You see the hair in the drain, on the pillow, in the brush, and your stomach drops. Is this normal? Is it getting worse? Should you be worried?
Here is the part almost no one tells you: everyone sheds hair every day. So “am I shedding?” is the wrong question. The one that matters is harder — is this a passing blip, or a trend that is actually building? And that question is close to impossible to answer from memory, because you cannot compare today’s shower drain to one from three weeks ago that you never recorded.
This is where tracking beats worrying. Let’s break down what normal shedding looks like, when it is worth a clinician’s attention, and how a simple record turns a scary handful of hairs into a data point you can actually read.
How much shedding is normal?
Most people shed somewhere in the range of 50 to 100 hairs a day as part of the normal hair cycle, according to the American Academy of Dermatology. On days you wash or brush, you will see more at once, because you are collecting what would have come out anyway across previous days.

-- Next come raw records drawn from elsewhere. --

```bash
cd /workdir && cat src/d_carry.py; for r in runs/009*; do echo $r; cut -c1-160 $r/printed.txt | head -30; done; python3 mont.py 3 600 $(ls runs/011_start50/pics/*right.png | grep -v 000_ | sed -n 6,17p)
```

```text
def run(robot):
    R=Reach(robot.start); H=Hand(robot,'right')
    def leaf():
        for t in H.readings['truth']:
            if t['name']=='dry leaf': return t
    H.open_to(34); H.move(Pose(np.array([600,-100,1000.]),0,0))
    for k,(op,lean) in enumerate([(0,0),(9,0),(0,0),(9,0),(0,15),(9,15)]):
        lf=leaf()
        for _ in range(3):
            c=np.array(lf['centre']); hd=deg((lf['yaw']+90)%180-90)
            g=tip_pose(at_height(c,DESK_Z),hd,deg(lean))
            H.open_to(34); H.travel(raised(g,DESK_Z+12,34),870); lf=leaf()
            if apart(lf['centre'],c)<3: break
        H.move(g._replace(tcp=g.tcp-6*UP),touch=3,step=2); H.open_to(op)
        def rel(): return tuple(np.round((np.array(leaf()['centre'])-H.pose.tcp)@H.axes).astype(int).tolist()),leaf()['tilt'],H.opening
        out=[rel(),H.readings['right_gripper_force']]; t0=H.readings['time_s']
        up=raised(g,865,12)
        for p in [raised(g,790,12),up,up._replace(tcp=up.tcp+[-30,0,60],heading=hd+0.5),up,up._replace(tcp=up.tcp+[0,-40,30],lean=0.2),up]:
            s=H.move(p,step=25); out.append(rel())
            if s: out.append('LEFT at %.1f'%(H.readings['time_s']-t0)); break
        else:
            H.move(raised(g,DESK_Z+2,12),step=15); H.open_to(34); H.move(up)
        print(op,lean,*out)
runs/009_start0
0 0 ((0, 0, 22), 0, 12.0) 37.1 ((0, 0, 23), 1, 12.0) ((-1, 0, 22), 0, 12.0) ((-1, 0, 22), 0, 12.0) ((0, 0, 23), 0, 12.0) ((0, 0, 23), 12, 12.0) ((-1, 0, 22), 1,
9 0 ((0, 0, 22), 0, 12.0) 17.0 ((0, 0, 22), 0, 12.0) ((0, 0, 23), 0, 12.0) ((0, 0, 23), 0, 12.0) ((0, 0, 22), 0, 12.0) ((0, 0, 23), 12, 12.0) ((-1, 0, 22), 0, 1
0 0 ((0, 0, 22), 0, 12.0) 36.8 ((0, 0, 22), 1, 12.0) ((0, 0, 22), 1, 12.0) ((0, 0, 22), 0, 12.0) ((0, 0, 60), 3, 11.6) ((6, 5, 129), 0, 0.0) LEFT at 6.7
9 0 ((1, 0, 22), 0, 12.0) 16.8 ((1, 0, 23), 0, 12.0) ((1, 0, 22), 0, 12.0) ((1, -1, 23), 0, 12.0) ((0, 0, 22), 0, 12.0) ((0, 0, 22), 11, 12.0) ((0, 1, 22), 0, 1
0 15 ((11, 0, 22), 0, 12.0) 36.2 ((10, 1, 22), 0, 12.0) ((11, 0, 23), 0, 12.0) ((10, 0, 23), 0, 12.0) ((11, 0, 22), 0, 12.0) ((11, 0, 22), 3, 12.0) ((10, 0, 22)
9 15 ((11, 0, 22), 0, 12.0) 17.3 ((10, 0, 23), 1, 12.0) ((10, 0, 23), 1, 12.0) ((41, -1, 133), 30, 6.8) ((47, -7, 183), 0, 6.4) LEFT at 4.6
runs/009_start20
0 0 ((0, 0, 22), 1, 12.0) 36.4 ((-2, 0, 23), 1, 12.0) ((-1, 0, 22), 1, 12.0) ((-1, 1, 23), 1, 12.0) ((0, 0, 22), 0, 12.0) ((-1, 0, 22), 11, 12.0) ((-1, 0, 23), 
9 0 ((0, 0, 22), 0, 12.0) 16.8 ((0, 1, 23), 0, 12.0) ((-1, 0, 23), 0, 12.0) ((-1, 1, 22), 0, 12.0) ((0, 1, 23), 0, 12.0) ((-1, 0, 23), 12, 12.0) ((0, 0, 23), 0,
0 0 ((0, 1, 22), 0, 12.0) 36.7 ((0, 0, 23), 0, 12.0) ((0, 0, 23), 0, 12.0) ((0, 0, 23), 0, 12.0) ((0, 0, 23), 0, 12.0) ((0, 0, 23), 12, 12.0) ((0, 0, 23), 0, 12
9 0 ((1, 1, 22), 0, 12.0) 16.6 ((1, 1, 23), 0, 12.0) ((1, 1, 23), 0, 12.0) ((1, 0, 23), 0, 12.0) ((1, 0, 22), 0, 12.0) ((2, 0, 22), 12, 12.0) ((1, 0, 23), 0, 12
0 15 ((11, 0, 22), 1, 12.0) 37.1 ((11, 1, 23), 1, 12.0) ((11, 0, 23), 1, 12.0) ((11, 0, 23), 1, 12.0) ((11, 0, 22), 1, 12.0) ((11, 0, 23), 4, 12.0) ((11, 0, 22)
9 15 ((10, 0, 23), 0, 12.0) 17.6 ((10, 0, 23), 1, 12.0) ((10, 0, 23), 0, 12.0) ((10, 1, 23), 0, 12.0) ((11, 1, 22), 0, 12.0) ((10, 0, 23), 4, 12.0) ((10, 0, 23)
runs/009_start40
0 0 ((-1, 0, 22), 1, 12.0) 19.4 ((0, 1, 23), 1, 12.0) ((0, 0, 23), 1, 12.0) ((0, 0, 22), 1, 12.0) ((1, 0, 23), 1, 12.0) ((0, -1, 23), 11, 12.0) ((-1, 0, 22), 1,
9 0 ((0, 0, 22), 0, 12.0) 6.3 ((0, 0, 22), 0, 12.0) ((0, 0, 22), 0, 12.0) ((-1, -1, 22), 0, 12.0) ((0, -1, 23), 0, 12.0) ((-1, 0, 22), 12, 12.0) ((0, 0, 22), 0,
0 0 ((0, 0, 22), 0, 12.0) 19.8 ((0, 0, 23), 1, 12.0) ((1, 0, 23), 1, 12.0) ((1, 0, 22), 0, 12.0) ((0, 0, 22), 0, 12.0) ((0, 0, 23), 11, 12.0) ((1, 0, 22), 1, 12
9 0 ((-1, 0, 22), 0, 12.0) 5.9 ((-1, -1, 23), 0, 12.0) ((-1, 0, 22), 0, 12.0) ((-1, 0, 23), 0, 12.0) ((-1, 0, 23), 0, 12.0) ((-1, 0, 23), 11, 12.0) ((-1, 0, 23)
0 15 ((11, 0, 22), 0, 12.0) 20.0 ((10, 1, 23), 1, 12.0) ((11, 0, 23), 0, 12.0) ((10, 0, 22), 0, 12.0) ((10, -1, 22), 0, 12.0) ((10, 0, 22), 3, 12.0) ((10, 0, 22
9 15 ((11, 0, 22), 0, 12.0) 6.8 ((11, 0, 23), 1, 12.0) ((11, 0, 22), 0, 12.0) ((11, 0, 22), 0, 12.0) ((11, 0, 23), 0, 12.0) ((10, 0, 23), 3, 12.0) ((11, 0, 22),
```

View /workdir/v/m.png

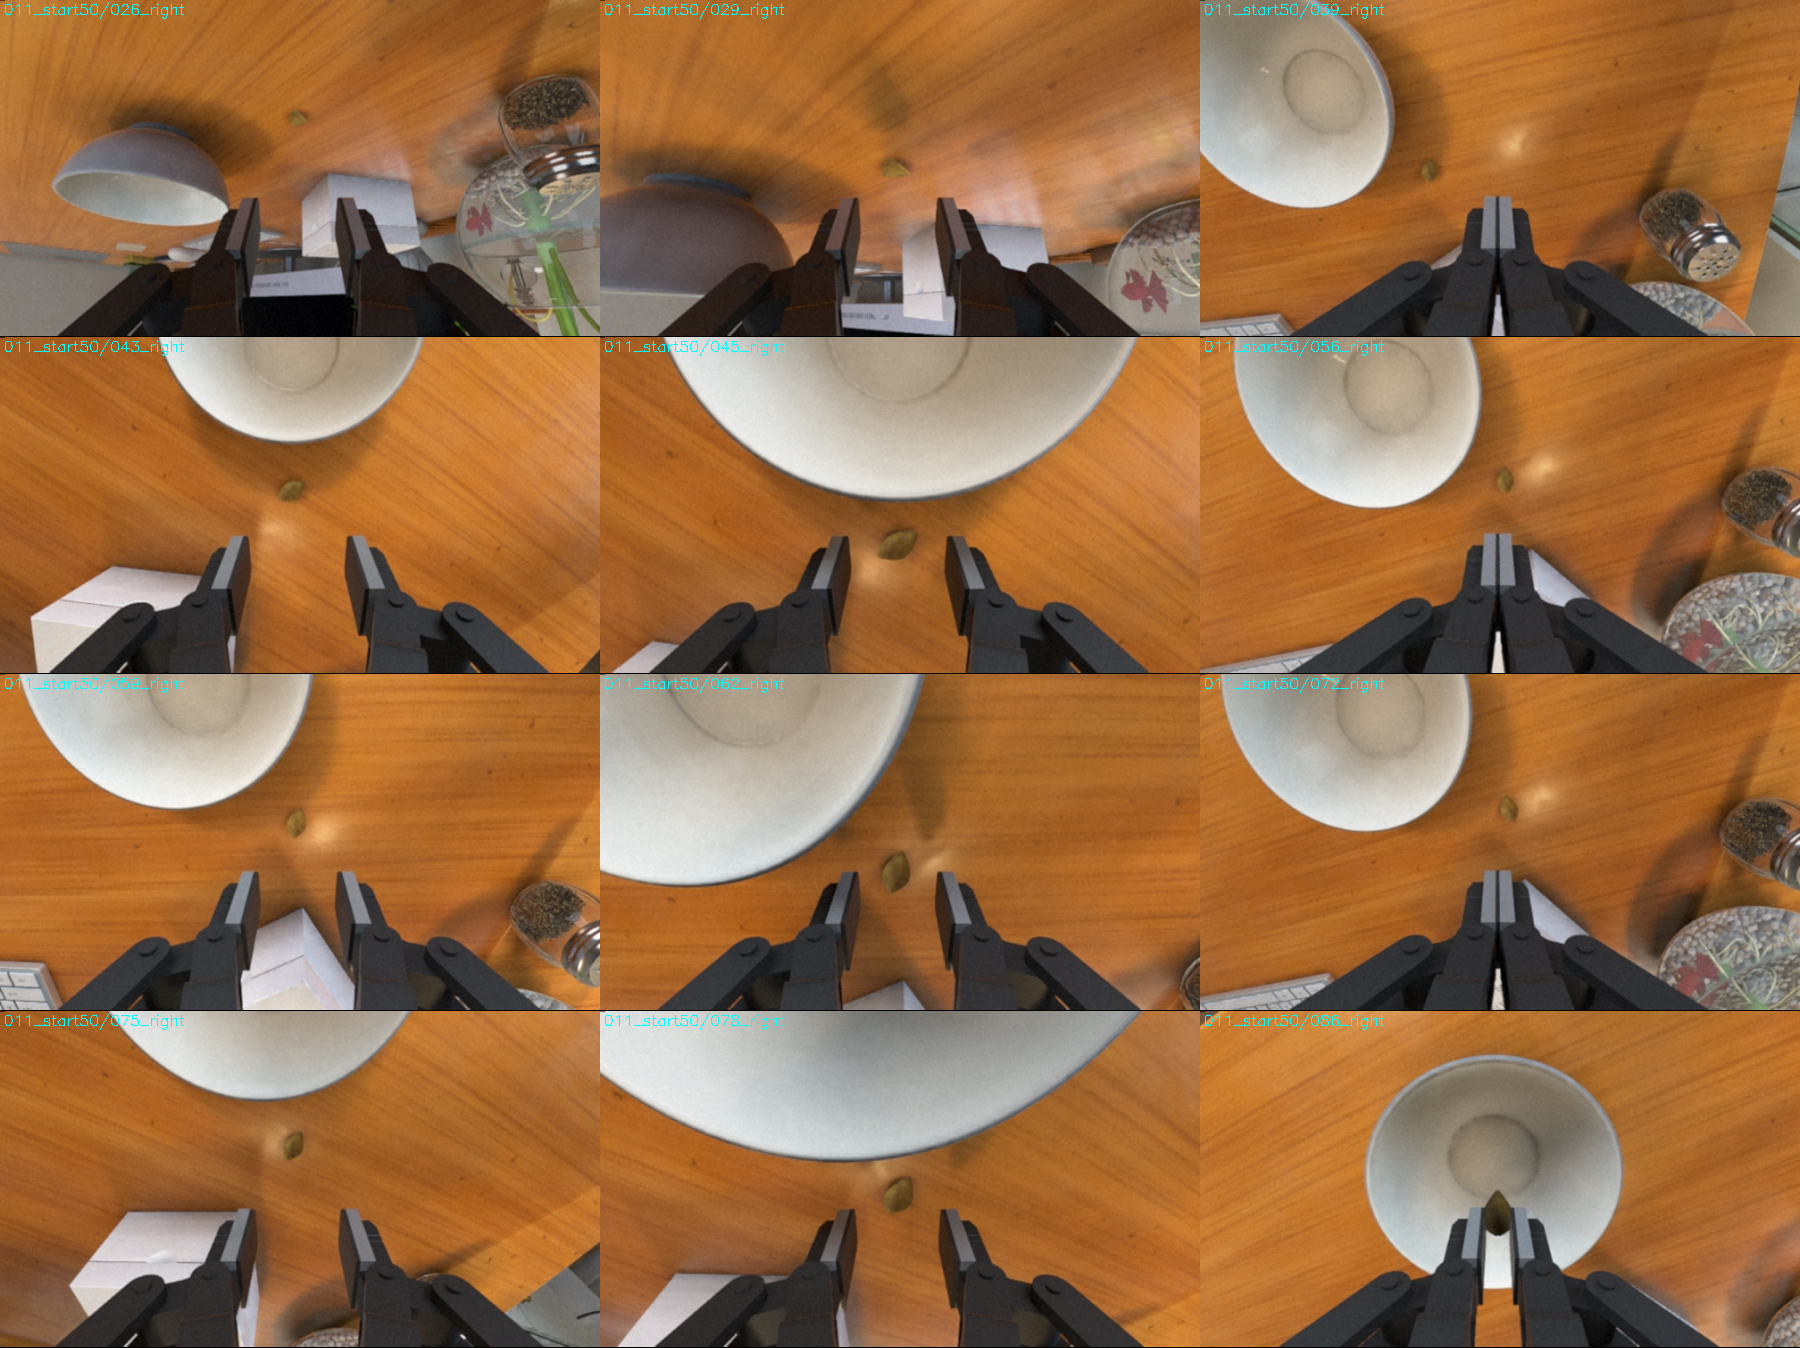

So a full drain catcher after a wash is not automatically a red flag. A handful of hairs is not a diagnosis. The number on any single day tells you very little on its own — which is exactly why one bad-looking shower can send someone into a spiral that the full picture would not justify.
Shedding is not the same as hair loss
Dermatologists draw a useful line between two things that feel identical in the moment:
- Shedding (telogen effluvium) is when more hairs than usual enter the resting phase and fall out, often two to three months after a trigger like illness, high stress, a major diet change, surgery, or childbirth. It is usually temporary, and hair typically recovers once the trigger passes.
- Hair loss (like pattern hair loss) is when hair stops growing back the way it did, usually gradually and in a recognisable pattern over months and years.
The reason this matters: temporary shedding and progressive loss call for completely different responses. Reacting to a normal, self-resolving shed as if your hair is falling out for good leads to panic, abandoned routines, and treatment decisions made in fear. The only way to tell them apart is time — watching whether the shed settles down or the density keeps drifting.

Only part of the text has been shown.